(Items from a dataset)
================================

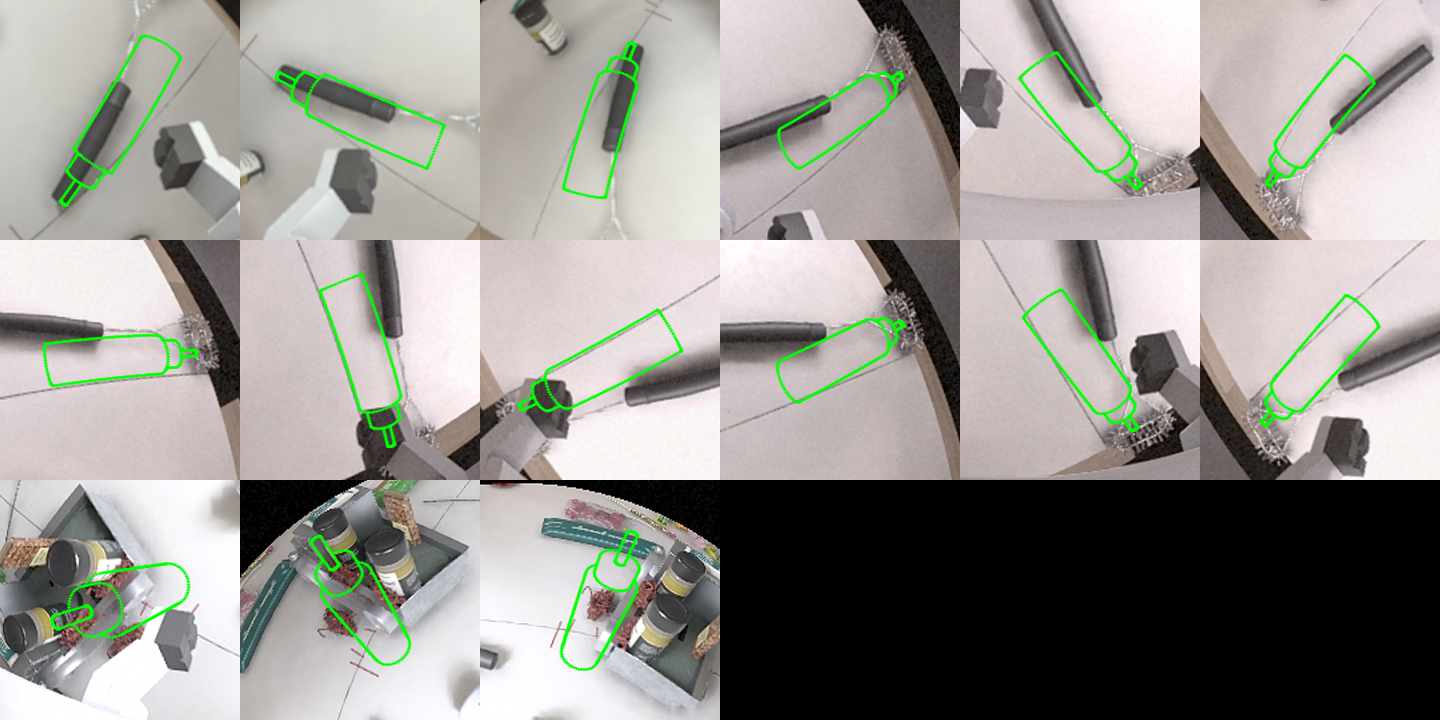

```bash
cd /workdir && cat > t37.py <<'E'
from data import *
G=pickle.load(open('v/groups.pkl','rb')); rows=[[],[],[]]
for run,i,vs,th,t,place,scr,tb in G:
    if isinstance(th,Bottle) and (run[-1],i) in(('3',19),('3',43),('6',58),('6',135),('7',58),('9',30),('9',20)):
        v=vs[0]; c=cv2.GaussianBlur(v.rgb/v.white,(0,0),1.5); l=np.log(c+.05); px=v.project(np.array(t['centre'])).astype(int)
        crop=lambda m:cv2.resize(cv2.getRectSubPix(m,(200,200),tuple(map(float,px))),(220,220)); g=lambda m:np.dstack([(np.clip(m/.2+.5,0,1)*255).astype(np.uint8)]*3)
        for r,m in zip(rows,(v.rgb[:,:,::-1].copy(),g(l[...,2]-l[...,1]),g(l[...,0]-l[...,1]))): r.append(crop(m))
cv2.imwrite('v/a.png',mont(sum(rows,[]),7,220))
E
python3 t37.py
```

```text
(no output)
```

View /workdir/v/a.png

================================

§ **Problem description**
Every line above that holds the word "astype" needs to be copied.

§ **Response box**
        v=vs[0]; c=cv2.GaussianBlur(v.rgb/v.white,(0,0),1.5); l=np.log(c+.05); px=v.project(np.array(t['centre'])).astype(int)
        crop=lambda m:cv2.resize(cv2.getRectSubPix(m,(200,200),tuple(map(float,px))),(220,220)); g=lambda m:np.dstack([(np.clip(m/.2+.5,0,1)*255).astype(np.uint8)]*3)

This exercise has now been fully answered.